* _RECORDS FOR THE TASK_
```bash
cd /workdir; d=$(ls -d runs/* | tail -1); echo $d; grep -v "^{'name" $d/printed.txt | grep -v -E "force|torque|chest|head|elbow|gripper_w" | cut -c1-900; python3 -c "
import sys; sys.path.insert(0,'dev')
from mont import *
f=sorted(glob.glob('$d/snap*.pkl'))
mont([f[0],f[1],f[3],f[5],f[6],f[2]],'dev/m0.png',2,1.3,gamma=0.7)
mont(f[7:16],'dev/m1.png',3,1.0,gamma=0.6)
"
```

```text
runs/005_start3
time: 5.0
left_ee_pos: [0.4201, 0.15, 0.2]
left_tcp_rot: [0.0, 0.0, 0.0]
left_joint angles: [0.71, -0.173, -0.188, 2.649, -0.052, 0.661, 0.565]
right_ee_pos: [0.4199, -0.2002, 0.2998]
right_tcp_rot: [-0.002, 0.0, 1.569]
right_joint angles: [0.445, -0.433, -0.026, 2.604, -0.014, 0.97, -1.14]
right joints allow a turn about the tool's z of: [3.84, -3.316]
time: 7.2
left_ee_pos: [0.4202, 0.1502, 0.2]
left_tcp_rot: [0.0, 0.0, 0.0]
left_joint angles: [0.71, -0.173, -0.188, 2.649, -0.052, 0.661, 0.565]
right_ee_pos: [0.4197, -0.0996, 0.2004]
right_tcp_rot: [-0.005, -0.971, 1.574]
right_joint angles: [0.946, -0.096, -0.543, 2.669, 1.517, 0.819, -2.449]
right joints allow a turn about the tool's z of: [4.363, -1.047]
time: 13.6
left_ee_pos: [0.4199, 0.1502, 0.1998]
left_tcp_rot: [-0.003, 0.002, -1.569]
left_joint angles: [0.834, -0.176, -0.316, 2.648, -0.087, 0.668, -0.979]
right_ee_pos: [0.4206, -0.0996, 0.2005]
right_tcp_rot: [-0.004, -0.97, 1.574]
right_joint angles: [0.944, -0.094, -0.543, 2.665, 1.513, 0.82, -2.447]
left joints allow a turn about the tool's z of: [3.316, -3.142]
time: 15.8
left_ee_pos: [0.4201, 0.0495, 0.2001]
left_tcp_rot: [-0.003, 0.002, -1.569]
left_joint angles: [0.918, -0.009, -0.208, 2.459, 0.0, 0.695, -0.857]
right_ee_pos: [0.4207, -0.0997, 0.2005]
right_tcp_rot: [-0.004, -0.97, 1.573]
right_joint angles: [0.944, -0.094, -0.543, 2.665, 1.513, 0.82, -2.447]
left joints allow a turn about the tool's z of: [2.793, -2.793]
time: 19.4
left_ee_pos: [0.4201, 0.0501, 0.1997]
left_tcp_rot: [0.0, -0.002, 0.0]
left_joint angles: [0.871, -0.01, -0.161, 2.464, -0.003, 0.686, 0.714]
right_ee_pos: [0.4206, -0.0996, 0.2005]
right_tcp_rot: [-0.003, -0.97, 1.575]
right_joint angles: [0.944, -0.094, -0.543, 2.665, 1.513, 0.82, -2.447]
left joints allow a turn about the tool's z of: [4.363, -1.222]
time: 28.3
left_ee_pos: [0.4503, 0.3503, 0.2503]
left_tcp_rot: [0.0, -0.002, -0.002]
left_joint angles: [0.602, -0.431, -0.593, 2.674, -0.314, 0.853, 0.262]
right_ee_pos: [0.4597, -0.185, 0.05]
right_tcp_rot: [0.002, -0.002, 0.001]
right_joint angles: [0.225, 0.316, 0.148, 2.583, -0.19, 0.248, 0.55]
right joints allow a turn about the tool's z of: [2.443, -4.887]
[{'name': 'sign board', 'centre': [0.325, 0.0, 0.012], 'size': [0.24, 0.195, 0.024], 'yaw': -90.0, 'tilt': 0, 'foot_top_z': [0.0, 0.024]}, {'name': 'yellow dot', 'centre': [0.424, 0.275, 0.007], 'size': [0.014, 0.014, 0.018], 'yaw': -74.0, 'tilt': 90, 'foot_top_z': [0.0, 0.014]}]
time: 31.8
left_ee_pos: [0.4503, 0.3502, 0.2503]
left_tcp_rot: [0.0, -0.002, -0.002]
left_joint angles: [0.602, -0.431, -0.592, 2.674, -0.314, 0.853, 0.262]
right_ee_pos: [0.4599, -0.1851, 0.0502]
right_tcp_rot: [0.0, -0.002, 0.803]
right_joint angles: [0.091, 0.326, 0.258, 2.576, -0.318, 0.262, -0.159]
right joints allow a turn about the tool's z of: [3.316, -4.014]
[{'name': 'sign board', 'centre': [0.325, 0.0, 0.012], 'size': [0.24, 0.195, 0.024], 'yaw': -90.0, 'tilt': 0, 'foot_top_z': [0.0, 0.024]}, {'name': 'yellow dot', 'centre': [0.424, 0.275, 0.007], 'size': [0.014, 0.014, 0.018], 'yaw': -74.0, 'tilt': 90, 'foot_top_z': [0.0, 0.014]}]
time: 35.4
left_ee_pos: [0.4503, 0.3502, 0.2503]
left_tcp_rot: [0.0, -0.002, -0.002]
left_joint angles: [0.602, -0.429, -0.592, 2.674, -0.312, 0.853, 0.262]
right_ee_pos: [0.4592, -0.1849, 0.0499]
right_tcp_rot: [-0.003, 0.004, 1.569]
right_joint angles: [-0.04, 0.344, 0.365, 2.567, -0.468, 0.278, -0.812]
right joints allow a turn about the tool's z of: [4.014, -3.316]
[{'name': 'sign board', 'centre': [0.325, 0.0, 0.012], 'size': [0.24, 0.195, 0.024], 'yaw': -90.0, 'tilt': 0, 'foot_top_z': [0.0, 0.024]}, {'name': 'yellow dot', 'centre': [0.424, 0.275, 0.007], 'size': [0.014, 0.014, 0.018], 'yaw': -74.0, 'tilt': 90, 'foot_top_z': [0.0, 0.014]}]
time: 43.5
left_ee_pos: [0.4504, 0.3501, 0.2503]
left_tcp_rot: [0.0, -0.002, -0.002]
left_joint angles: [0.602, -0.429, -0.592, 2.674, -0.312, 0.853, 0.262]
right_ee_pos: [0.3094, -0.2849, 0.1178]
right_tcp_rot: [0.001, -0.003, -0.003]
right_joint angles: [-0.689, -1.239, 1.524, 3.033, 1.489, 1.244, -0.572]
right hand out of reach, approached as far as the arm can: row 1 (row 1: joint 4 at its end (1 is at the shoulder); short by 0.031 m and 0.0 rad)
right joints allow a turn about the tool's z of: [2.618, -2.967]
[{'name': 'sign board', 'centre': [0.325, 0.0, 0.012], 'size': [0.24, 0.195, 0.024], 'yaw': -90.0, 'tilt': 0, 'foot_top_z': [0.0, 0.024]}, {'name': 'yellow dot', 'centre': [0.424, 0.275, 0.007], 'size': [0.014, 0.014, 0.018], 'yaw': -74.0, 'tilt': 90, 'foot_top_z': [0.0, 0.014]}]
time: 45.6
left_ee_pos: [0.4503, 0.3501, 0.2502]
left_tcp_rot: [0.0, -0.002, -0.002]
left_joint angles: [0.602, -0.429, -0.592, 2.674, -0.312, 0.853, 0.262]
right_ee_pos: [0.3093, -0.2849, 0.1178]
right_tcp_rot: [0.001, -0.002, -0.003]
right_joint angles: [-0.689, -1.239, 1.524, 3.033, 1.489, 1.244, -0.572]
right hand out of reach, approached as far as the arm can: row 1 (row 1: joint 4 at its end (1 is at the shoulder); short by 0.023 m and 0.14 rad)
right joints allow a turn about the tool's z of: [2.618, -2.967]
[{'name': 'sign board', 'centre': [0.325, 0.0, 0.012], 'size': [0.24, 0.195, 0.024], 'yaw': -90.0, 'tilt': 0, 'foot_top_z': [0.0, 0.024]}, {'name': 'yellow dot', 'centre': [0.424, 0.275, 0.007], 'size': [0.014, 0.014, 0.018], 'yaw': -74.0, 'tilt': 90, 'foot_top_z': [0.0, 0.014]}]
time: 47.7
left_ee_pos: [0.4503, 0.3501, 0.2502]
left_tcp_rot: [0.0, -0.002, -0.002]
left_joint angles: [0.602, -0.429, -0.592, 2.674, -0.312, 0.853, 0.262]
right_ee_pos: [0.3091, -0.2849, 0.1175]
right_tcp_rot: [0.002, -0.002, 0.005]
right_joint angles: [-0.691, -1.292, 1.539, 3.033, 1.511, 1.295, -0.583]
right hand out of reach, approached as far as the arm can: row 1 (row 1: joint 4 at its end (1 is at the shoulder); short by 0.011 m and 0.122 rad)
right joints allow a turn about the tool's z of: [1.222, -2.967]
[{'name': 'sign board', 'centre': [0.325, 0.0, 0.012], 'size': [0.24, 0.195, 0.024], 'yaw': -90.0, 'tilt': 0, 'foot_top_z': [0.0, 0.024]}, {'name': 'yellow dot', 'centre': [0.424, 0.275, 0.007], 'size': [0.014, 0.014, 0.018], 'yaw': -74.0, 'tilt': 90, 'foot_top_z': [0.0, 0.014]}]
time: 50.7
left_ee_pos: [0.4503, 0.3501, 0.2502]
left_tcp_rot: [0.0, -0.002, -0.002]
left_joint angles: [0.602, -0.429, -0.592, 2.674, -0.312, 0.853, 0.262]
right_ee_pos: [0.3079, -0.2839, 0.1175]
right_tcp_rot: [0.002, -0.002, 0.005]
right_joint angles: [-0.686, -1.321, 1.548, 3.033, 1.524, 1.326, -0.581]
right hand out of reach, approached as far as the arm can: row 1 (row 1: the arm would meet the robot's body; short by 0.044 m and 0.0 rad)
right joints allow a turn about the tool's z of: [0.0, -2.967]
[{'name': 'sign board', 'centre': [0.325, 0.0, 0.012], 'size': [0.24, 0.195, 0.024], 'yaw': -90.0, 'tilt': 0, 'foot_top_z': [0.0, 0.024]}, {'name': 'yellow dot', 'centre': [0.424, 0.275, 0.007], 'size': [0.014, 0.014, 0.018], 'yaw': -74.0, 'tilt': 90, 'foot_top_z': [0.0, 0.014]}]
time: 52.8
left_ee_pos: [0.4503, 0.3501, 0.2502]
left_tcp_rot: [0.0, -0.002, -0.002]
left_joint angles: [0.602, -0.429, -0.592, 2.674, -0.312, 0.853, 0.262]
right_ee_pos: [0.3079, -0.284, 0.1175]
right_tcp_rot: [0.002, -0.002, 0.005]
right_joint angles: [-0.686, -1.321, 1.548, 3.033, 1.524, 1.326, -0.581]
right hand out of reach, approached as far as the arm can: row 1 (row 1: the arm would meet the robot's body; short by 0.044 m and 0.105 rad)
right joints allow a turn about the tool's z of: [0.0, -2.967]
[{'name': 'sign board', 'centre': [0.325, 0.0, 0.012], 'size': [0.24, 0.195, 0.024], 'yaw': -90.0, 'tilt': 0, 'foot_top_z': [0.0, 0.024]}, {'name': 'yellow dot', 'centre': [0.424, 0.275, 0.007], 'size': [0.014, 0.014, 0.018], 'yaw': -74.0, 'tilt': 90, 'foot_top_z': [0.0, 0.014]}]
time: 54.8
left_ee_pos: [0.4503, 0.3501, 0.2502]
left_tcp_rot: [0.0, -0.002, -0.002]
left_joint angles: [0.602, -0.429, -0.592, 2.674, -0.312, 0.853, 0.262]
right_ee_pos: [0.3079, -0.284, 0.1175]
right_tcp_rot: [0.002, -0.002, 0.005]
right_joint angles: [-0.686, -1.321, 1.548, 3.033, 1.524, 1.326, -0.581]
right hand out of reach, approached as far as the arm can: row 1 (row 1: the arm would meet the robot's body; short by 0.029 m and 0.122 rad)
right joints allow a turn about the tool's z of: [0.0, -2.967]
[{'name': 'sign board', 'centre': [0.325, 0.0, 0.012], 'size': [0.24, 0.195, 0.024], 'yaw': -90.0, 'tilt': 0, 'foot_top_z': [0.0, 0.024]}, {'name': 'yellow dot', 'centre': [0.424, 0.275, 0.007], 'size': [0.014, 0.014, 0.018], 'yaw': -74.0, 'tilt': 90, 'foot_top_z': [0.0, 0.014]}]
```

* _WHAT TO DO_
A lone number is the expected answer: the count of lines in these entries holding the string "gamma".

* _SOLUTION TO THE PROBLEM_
2